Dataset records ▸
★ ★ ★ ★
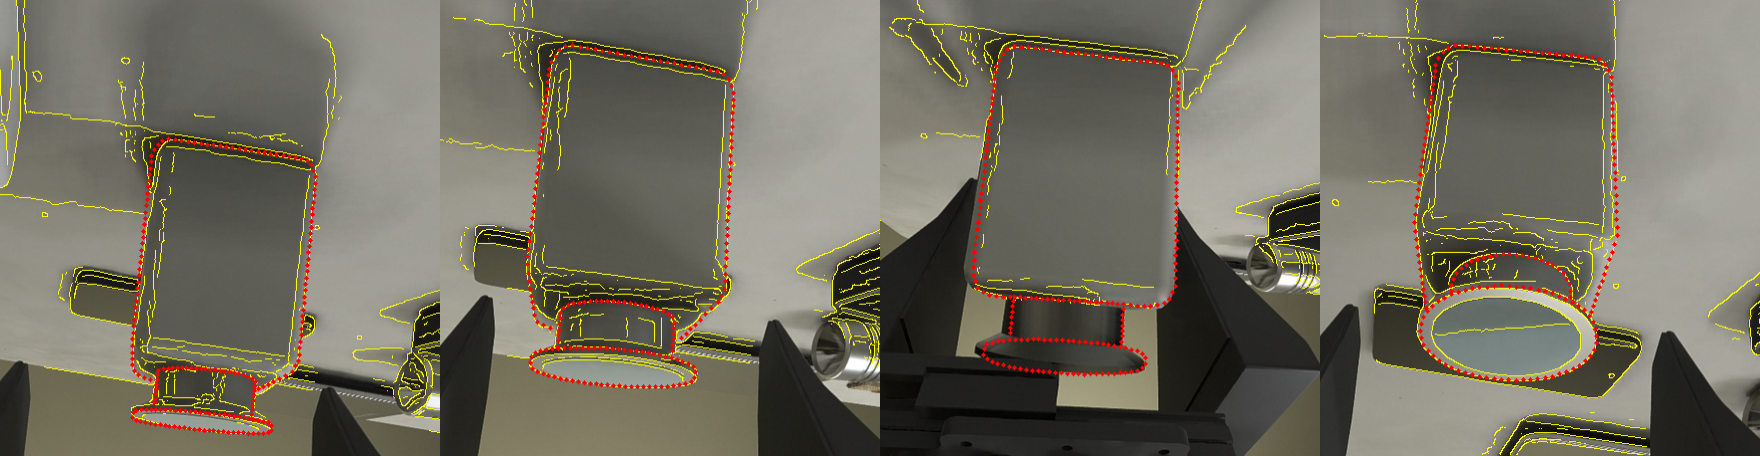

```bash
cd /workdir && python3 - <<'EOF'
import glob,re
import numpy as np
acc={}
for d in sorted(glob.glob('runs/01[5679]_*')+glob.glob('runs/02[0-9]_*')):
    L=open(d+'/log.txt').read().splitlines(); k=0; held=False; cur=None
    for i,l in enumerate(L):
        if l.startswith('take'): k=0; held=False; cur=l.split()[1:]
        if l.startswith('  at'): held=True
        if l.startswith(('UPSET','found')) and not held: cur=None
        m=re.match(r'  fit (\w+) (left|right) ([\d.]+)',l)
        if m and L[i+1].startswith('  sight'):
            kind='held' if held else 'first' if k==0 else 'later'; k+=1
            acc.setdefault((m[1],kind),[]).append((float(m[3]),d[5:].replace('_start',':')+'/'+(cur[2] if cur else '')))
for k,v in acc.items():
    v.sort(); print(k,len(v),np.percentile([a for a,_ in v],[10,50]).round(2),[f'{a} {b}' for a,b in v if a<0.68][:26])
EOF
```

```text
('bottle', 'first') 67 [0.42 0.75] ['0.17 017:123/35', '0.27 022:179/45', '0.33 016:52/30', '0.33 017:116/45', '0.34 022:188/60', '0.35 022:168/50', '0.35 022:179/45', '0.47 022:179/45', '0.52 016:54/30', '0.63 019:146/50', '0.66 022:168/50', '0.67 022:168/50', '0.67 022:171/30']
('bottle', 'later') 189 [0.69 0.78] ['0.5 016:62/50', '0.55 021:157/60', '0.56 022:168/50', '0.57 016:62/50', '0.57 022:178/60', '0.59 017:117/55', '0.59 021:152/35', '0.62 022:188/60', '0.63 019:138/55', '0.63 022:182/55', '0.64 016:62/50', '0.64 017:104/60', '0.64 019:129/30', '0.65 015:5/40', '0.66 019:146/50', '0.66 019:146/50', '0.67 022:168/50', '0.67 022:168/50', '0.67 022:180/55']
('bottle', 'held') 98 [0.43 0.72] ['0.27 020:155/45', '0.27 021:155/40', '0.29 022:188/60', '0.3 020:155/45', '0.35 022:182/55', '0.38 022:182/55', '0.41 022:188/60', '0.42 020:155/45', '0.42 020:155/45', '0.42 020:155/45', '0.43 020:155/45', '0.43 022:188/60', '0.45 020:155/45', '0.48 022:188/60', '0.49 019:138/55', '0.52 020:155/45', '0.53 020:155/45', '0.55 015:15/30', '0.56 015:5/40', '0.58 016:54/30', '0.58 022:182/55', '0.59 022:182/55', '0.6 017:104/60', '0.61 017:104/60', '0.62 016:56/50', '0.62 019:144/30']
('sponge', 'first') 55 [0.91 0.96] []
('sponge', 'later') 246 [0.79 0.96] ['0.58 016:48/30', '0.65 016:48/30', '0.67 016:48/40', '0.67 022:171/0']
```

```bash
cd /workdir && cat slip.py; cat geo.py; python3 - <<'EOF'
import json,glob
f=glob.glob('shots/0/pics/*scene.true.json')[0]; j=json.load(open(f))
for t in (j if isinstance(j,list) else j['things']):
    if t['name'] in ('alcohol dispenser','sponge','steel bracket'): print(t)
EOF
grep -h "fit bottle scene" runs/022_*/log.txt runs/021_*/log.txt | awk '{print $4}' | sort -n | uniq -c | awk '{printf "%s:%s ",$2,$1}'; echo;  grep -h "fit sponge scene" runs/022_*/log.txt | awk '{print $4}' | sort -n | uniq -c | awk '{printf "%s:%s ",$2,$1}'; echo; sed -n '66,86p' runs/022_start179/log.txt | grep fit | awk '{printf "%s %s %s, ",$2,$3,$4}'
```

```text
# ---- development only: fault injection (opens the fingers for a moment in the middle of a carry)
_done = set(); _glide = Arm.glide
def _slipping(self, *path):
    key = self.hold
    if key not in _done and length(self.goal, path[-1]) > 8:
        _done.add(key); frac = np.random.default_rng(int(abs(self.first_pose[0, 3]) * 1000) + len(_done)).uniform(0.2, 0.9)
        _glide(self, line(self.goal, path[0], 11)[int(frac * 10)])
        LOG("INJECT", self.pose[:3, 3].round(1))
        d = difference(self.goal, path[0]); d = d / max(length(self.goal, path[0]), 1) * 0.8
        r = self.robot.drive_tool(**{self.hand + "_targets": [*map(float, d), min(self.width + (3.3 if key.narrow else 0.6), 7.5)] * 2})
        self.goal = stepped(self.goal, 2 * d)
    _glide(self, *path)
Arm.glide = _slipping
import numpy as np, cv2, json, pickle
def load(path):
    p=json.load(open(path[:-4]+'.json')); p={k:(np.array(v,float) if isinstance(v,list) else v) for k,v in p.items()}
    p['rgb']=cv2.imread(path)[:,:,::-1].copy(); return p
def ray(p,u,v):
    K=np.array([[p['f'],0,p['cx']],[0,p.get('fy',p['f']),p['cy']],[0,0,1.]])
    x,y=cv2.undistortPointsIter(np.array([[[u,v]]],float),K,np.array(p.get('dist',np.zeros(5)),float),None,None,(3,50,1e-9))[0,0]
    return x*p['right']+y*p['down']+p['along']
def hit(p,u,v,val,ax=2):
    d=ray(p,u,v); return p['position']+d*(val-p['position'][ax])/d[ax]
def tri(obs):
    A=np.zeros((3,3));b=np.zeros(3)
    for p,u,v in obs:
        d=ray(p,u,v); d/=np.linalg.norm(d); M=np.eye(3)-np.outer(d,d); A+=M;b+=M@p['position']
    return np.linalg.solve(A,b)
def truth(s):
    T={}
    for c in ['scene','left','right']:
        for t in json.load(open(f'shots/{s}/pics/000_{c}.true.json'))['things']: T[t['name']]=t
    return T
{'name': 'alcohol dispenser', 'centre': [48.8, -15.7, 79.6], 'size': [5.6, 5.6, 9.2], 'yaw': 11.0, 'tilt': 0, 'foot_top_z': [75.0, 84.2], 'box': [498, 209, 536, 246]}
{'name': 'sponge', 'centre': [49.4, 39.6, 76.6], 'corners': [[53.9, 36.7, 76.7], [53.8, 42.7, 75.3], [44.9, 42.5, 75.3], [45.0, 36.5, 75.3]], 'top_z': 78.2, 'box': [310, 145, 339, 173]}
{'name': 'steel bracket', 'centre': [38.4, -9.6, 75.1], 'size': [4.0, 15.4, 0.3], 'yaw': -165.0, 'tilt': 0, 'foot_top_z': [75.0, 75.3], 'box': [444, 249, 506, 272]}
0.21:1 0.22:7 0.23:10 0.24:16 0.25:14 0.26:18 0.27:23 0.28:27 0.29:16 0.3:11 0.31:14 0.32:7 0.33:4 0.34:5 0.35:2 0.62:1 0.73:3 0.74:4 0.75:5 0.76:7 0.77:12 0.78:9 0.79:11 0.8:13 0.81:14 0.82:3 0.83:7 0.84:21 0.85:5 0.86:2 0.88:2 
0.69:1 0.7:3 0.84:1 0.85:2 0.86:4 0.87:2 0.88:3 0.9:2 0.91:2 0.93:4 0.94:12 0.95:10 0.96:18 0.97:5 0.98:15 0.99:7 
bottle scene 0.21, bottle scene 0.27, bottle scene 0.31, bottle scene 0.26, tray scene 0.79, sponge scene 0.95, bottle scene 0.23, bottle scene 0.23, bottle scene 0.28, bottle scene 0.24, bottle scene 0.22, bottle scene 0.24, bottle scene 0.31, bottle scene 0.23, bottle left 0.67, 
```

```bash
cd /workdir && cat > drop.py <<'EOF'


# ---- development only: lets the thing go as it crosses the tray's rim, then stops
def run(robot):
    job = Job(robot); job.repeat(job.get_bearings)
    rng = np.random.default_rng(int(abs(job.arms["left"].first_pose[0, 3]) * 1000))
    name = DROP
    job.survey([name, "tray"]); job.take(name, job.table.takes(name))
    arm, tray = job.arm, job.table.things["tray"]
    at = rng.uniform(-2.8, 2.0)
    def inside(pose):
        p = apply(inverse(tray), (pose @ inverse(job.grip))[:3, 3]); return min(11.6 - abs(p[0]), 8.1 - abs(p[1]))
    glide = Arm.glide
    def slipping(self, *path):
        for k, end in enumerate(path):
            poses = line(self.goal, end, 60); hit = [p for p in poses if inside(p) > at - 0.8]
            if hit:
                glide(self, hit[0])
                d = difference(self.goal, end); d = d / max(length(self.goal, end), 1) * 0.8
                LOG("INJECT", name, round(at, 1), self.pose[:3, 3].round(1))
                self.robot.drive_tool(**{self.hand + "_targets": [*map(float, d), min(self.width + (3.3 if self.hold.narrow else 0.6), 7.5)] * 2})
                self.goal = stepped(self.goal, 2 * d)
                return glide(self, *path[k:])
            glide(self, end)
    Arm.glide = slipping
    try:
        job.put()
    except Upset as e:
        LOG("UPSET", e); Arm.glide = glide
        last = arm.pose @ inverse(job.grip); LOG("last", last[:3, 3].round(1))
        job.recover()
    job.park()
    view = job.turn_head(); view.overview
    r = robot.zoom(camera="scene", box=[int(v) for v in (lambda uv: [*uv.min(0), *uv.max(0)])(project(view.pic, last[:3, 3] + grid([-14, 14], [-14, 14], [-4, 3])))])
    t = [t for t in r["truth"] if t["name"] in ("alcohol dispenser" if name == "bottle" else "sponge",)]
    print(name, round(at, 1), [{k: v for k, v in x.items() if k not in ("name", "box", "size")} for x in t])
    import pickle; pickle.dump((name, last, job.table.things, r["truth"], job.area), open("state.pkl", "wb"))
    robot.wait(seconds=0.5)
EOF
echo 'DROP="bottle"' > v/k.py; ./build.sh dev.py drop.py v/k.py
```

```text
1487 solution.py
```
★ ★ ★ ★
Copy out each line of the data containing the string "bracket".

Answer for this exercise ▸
    if t['name'] in ('alcohol dispenser','sponge','steel bracket'): print(t)
{'name': 'steel bracket', 'centre': [38.4, -9.6, 75.1], 'size': [4.0, 15.4, 0.3], 'yaw': -165.0, 'tilt': 0, 'foot_top_z': [75.0, 75.3], 'box': [444, 249, 506, 272]}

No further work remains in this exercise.